Fatma did not appear until we had finished eating when she replaced the table with another and set the fire-pot before her master. For the next few minutes he devoted himself to the making of the coffee, an exceedingly delicate performance. Through the shutters of the window that gave upon the court we could see into the chamber opposite where Kalipha’s sister Eltifa and her husband had their household. A still form in white sat against the wall; the frame of the grilled window, together with the soft glow of lamplight, gave the illusion of a reliquary in which reposed a priceless figurine in amber. It was Abdallah, master tea-maker and devout student of the Koran. Several years before, we were told, he had made the pilgrimage to Kairouan on foot from Morocco. The dearest wish of his heart had been to end his days in the Holy City, and as a reward for his zeal, Allah had instilled in the populace a thirst for Abdallah’s tea, thus enabling him to settle here where he eventually married the widowed Eltifa, and was become a venerated practitioner of all illnesses brought on by the djinns.
We lounged luxuriously, it seemed we had never dined so well. ‘Is it always the men that make the meals?’ I inquired.
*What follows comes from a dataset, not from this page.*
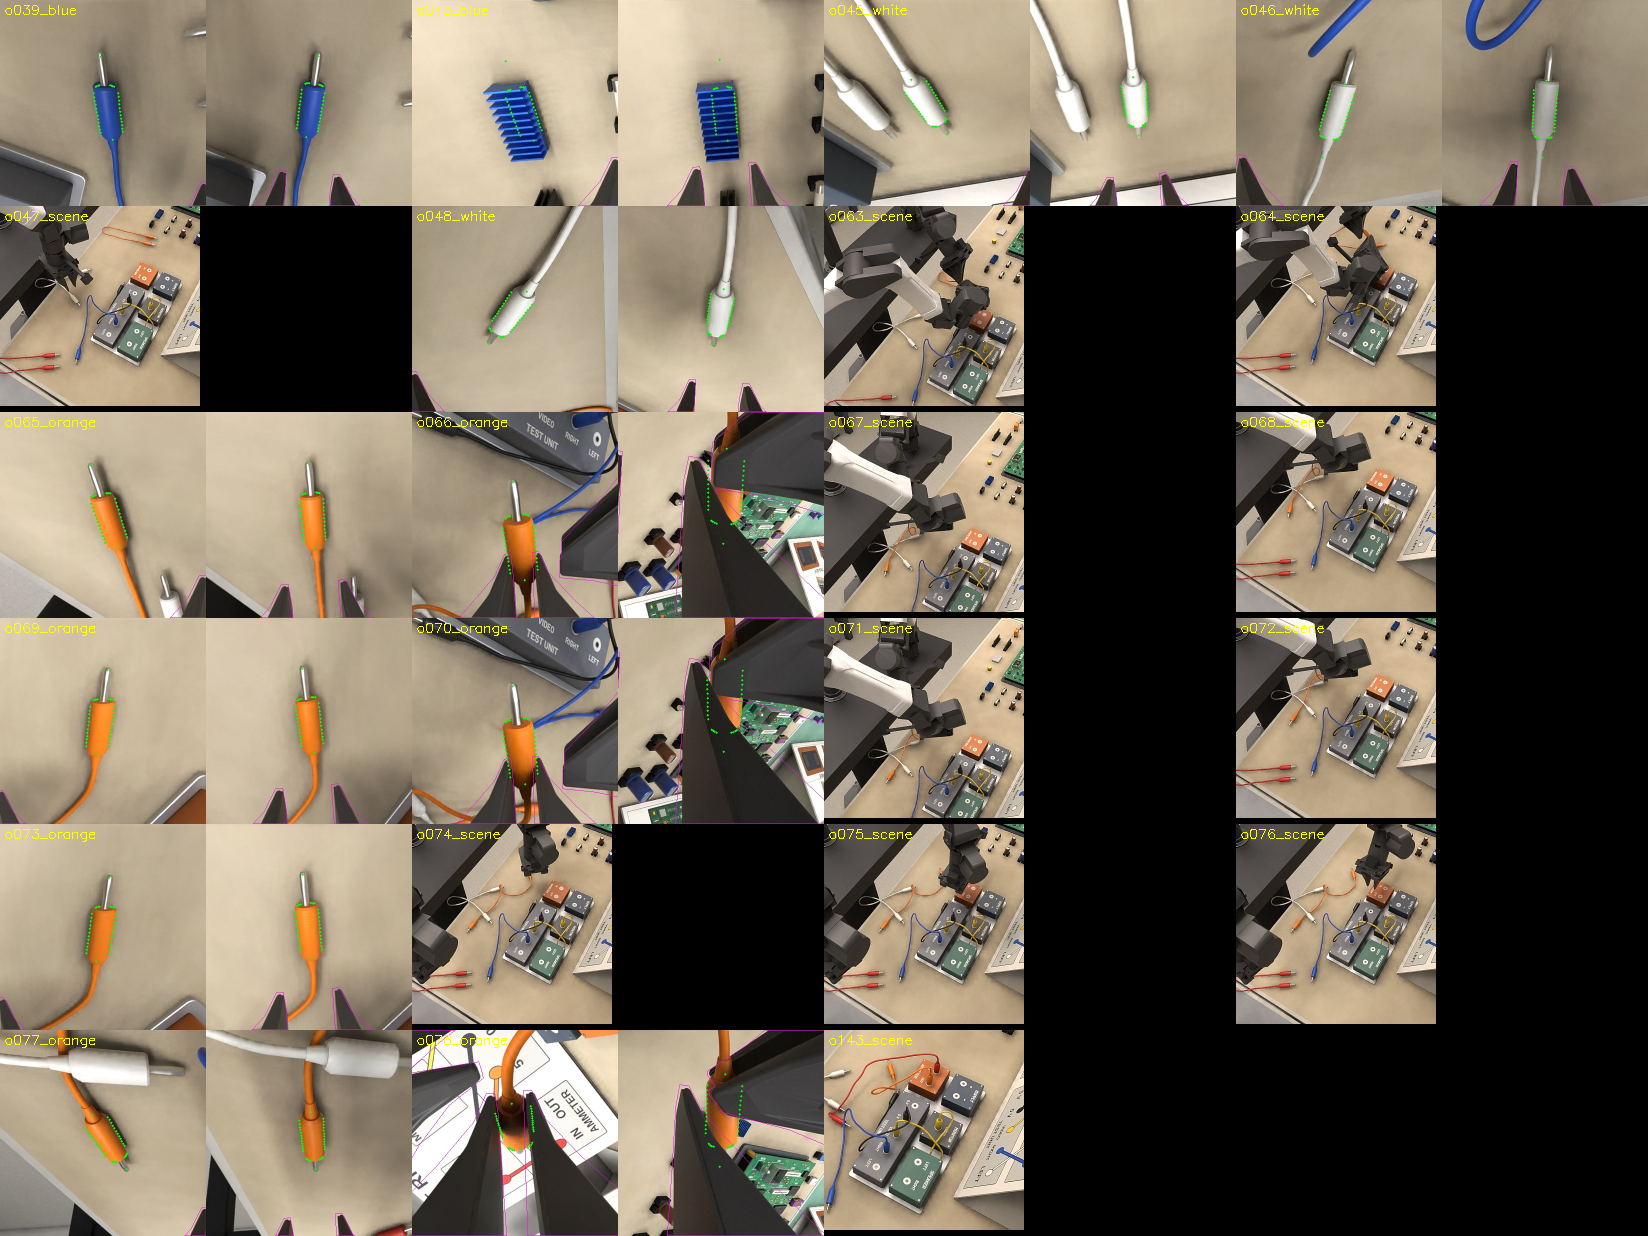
‘Never!’ he said with scornful emphasis. While Arab men choose the bill of fare and invariably do the marketing, sometimes even superintending the preparation of a dish, they never, never demean themselves, as he did, with the cooking. But what could he do? When he divorced Hanoona, the mother of Mohammed, he had made an oath that he would never remarry. For three years he had managed with the help of his sister. It had been a foretaste of paradise, a halcyon period during which he had enjoyed all the delights of women without responsibility or bedevilment. But Eltifa, who was blind, found his celibacy more of a burden, and urged her brother to take another wife. At first he would not listen, but she kept at him, like a flea in his garments, until in desperation he charged her, ‘Search the city, only carry cotton with you wherever you go. And when they tell you that the daughter of so-and-so is a virgin with the beauty and form of the houris, stop up your ears. If, on the other hand, they tell you that she is neat, thrifty, and sober, that she can cook, clean, and weave, let her parents name their price, for though she be a divorcée and as ugly as a toad, this woman is my choice.’